めちゃくちゃ凝っているのはバレーボールの絵で、これも昨夜何枚も書き直したうちやっと成功したものらしい。あまり食べたことはないけどアイシングクッキーってやつだ。

こんな器用な事ができる人だと思わなかった。こんな手先や目の疲れそうな作業を、3回も練習してまで俺のために作ってくれるような人だとは。


「……重かった?」
「なんで?全然重くない。むしろチョー嬉しいんだけど」
「そっか」


白石さんは、そう言うと手を引っ込めて膝の上に置いた。正確にはテーブルに隠れて手は見えないんだけど、どうやら膝の上でもぞもぞと手を触っている。
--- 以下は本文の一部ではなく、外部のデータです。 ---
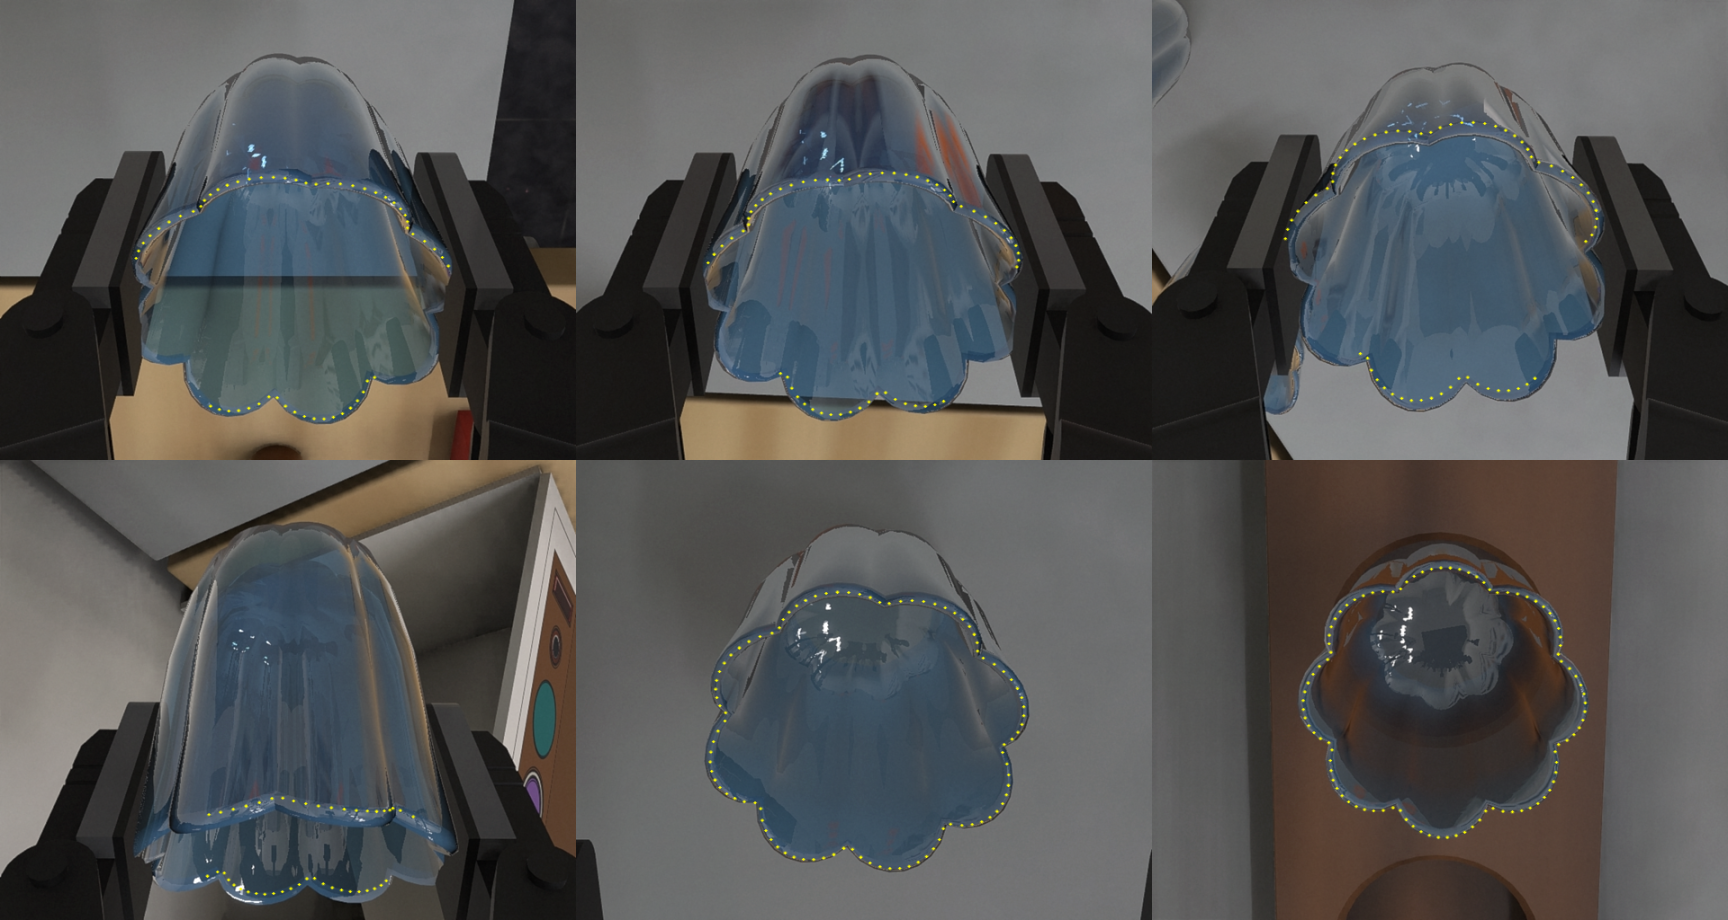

落ち着かないのだろうか、と顔色を伺うとちょうど目が合った。


「じゃあ私たち、気持ちの重さは同じくらいだと思うよ」


食堂のテーブルをはさんだ目の前で、周りは昼休みを堪能しているがやがやした中で、何故か白石さんの声だけが聞こえた。
しかし耳から脳に届くまで、またその後反応を返すまでに時間がかかる。これでは反射神経がいいなんて言えやしない、ミドルブロッカー失格だ。でも今だけは許して欲しい。


「……それって…?」
「…言うの遅くなっちゃったけど…」


こんなの予測出来るはずはない。試合中、相手の多種多様な動きになんとか付いていく俺だとしても、こんな事を読めるわけはない。


「私もう、川西くんのことが凄く好き」


白石さんが、俺のことを、すごく、好き。
瞬きするのも忘れて目が乾く。喋るのを忘れて口が乾く。ただ嬉しさと驚きで震えた身体のせいで、たった今もらった大切なクッキーを危うく砕いてしまうところだった。